Tessile-Moda Made in Italy, delocalizzazione e produzione di DPI

Avv. Giuseppe Croari – Avv. Alessandro Milito

Tra i tanti temi sollevati dalla lotta al Covid-19, quello dei limiti della globalizzazione terrà a lungo impegnati i commentatori del presente e del domani.
In un’emergenza in cui la pandemia non fa alcuna distinzione tra confini e barriere di ogni tipo, riemerge tutta la fragilità di quelle nazioni che hanno delocalizzato massicciamente la produzione di alcuni beni.

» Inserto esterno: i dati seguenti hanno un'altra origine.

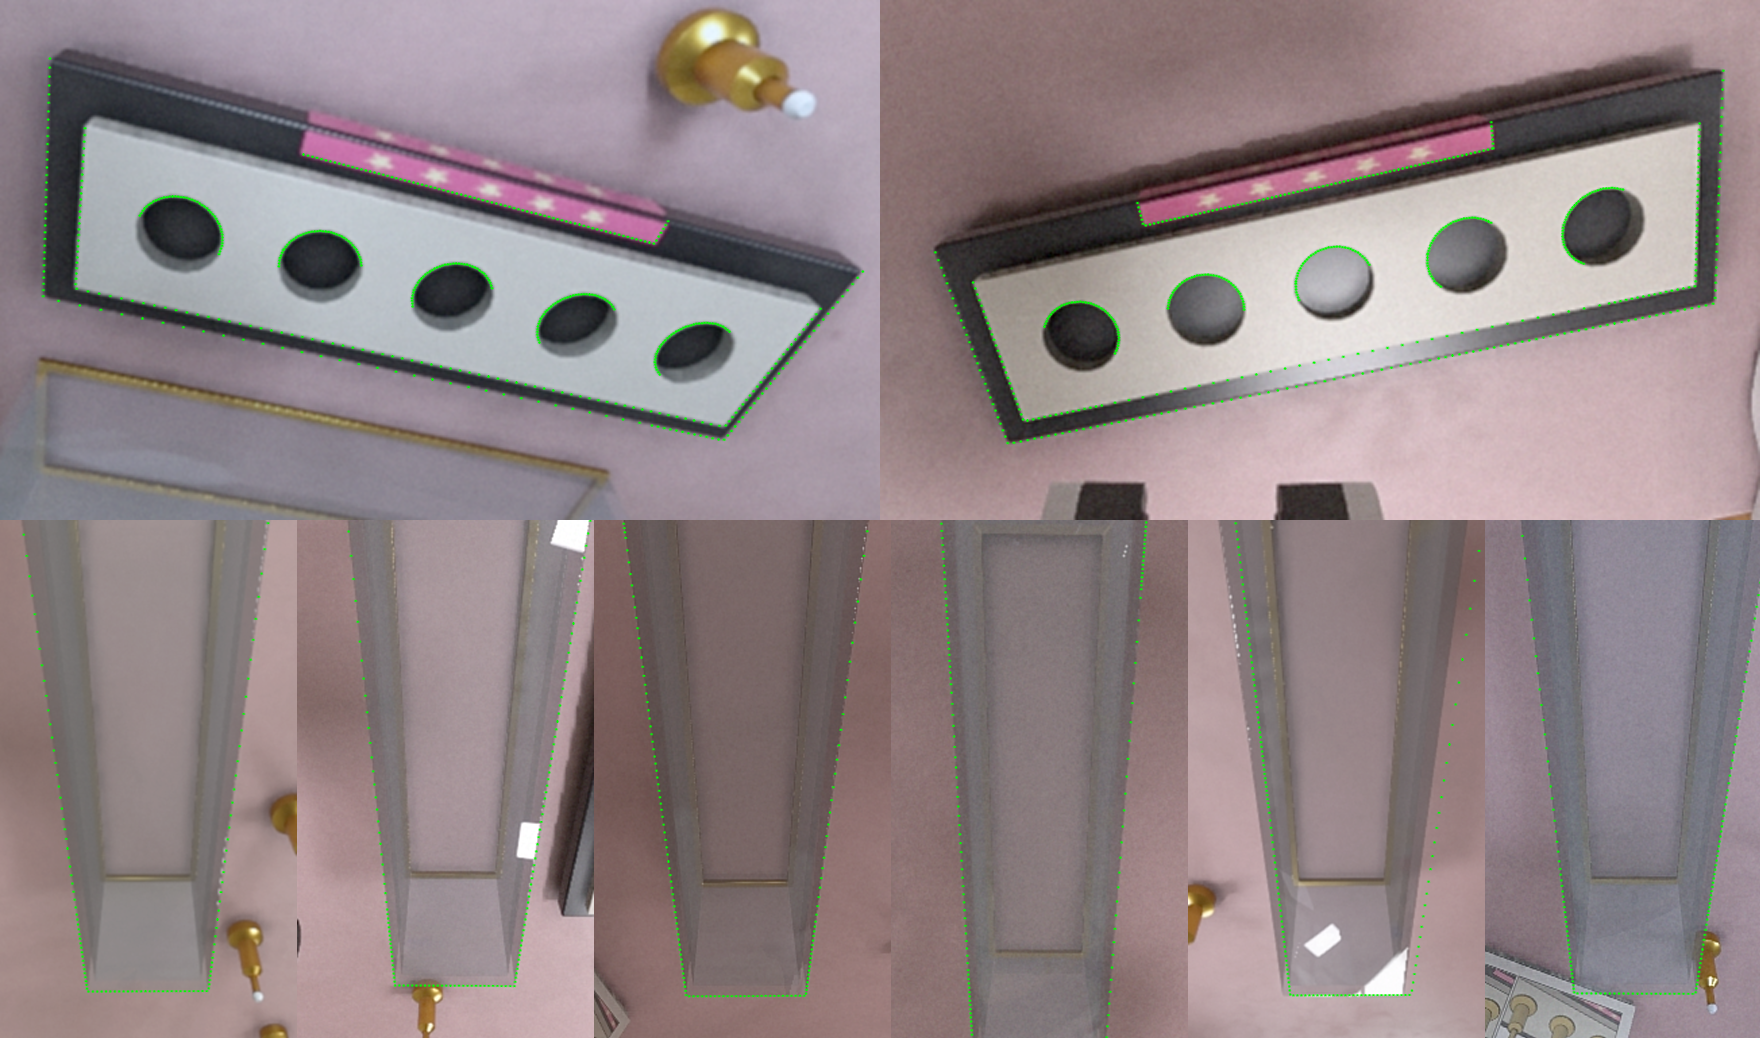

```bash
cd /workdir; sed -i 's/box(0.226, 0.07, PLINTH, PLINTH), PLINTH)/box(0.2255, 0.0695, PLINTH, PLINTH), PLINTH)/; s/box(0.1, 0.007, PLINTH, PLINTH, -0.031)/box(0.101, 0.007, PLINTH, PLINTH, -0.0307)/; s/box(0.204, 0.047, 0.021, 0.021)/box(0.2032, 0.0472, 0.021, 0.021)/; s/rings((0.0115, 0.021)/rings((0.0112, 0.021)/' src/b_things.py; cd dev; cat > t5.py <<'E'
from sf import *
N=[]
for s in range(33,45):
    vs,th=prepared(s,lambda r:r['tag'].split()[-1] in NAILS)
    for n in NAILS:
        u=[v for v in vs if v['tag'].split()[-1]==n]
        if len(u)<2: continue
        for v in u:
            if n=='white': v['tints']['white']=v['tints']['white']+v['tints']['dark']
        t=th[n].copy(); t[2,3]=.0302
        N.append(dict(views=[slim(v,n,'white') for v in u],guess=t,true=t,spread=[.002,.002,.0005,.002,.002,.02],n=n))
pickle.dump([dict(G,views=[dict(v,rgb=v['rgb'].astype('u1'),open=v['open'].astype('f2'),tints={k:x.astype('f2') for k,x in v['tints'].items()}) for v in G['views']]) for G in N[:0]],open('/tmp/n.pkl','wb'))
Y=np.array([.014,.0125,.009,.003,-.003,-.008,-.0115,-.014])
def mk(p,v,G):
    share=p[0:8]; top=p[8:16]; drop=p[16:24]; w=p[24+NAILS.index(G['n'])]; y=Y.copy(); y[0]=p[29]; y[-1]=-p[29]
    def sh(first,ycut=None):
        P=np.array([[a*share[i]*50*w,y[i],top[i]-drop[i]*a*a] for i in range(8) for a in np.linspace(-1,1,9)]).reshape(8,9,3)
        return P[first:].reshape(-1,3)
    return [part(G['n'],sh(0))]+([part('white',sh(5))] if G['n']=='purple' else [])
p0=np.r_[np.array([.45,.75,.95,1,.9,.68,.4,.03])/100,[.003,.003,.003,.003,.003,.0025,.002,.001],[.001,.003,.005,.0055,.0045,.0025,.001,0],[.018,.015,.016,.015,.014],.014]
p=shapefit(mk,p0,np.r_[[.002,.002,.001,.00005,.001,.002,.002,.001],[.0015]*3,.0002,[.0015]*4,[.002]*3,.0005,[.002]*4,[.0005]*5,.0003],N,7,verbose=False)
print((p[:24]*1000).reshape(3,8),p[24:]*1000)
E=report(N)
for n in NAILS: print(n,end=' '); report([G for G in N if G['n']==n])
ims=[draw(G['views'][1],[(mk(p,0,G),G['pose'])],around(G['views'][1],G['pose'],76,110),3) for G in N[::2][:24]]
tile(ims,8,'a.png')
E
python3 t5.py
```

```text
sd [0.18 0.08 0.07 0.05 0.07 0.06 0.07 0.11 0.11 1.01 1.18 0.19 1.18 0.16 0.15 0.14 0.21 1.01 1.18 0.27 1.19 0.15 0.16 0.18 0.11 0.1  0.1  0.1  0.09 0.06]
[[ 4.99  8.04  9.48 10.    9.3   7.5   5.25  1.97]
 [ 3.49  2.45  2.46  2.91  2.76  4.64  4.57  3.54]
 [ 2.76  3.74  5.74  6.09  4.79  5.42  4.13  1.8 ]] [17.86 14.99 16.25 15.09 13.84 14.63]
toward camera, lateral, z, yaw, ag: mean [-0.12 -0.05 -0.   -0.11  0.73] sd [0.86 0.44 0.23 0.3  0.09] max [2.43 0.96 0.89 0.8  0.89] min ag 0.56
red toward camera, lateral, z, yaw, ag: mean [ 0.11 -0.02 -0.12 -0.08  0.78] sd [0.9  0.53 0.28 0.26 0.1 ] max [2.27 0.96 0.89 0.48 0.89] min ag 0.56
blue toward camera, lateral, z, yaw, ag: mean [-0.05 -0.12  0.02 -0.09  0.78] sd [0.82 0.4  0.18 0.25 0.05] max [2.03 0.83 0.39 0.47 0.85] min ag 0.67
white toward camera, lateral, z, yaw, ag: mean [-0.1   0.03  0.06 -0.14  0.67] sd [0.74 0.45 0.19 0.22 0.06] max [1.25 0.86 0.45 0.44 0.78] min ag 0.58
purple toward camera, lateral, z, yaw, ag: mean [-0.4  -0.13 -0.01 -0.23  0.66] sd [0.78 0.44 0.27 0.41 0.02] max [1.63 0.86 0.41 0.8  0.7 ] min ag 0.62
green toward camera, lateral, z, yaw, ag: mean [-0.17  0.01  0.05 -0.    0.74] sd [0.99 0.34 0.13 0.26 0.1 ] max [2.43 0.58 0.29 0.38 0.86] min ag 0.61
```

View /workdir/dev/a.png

L’Italia si è quindi ritrovata a dover scontare la drammatica carenza di oggetti, tanto piccoli quanto essenziali, in giornate difficili come queste: le ormai celebri mascherine chirurgiche e le più richieste, ovvero quelle con filtro di protezione FFP2 o FFP3.

La corsa globale all’approvvigionamento ha reso le mascherine difficilmente reperibili sul mercato. Non solo: tutti gli Stati sono dovuti ricorrere ai ripari riconvertendo interi settori del loro sistema industriale. Obiettivo: raggiungere una difficile autarchia nella produzione di mascherine, camici e di ogni dispositivo di protezione individuale utile a contrastare la diffusione del virus.

Gli incentivi del decreto “Cura Italia”

Il decreto legge n. 18 del 17 marzo scorso, il c.d. “Decreto Cura Italia”, tra le misure di potenziamento del sistema sanitario nazionale, all’art. 5 ha disposto una serie di incentivi per la produzione e la fornitura di dispositivi medici e, in particolare, per la produzione di mascherine chirurgiche e dispositivi di protezione individuale.
Il decreto ha previsto lo stanziamento di 50 milioni di euro per sostenere tutte quelle imprese intenzionate a riconvertire la propria attività per produrre questi indispensabili presidi medici.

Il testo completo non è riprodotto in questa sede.